Apenas ocho poemas sin título conforman el segundo bloque, «Mi menor. Memoria del gozo», dedicados a sus recuerdos de la niñez, rodeado del afecto familiar y una naturaleza cercana. En ellos se desliza el tema de las raíces y el legado de los ancestros (no solo se hereda la lluvia), la poesía que brota del yunque «en la visión de un niño», el verso que empezó a modelarse a golpe de torno y gubia, el amamantamiento y los viajes en coche con el padre. Reconozco que esos poemas son los que me parecen más hermosos del libro. Quizás porque a ciertas edades lo que conmueve con mayor fiereza es lo que hemos perdido. Y porque, a pesar de las referencias exactas, tras cada nombre reconocemos a nuestros propios nombres, y, junto a las palabras, brotan mágica y plásticamente olores y sensaciones, albercas y cielos universalmente azules, que es, como he dicho otras veces, lo que convierte la infancia en el paraíso perdido y la vivencia personal en poesía.

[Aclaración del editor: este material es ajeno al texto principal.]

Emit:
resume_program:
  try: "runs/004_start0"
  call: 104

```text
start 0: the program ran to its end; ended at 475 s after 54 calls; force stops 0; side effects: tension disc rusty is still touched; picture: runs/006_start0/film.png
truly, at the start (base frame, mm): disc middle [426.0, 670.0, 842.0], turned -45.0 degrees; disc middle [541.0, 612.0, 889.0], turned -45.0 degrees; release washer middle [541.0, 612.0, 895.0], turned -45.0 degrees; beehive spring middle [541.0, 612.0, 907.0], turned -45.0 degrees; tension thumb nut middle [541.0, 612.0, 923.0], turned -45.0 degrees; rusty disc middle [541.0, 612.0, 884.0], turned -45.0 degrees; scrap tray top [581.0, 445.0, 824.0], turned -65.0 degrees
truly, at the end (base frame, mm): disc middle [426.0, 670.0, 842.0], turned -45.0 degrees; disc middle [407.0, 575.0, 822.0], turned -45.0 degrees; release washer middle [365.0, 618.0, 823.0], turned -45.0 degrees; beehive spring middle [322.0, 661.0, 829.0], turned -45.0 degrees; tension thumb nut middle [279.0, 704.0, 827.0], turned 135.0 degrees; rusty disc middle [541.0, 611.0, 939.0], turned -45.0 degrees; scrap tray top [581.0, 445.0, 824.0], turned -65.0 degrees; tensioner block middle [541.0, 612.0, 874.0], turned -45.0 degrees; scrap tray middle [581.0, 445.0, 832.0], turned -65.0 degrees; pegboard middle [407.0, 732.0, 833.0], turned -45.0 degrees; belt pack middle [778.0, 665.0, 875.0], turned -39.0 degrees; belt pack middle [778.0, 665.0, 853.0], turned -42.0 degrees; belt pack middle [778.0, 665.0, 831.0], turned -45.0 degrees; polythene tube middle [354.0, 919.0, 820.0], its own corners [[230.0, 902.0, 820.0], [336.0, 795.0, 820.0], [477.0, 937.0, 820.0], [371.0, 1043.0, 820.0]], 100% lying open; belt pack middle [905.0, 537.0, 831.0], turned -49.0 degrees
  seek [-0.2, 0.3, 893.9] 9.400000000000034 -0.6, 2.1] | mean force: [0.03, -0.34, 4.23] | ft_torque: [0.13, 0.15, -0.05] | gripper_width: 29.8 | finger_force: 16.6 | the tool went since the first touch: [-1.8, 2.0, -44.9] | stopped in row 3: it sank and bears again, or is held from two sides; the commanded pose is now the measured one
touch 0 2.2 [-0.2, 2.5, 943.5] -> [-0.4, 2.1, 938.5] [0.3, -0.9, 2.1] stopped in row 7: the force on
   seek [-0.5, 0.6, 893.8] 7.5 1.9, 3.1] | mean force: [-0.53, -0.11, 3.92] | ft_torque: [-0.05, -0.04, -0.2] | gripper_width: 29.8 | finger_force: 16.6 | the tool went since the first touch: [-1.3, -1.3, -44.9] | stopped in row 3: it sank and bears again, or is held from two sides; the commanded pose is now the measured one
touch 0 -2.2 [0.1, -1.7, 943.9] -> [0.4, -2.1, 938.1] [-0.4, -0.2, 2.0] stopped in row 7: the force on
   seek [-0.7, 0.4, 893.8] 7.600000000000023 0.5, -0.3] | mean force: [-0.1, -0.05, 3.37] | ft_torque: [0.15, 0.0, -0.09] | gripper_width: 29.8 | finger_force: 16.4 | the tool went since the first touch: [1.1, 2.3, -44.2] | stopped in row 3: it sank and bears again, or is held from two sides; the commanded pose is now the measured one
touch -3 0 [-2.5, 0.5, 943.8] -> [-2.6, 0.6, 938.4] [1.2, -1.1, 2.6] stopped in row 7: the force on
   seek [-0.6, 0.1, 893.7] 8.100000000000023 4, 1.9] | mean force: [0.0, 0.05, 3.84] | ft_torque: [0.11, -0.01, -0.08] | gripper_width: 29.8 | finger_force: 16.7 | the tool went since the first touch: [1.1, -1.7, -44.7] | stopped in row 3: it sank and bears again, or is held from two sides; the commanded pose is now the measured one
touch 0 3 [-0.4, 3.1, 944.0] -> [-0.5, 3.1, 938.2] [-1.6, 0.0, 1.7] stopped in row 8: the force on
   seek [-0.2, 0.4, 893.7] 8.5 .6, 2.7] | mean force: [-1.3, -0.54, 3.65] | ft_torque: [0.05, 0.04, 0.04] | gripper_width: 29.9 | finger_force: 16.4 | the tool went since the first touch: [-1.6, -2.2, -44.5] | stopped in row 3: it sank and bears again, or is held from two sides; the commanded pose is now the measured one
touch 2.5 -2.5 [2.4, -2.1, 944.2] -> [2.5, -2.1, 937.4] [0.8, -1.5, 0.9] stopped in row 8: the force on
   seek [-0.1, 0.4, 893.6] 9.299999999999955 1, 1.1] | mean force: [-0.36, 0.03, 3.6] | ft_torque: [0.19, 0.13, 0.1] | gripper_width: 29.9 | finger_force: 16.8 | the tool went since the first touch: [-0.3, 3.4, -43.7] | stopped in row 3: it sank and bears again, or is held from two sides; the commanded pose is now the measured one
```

Formalmente los versos de Dávila se deslizan en una lectura amable, de ritmo sosegado en el que el equilibrio de la yuxtaposición y el estilo nominal tienden al temblor del silencio, presente expresamente en el subtítulo de la última parte, «Gusano de primavera», donde, tras el paréntesis de los recuerdos vitales, vuelve a los poemas «dedicados» de la primera parte, a través de los cuales quiere «comprender el hilo que todo lo engarza», devolver al hombre su pequeñez y al lenguaje su inocencia. A las «Naderías» su importancia.
Desconozco la difusión, la tirada que puede tener este tipo de libros, editado por una concejalía de un pueblo pequeño en el fin del mundo; pero os invito a buscarlo y a leerlo antes de que, con esta sequía que nos asola, nos olvidemos del significado de la lluvia.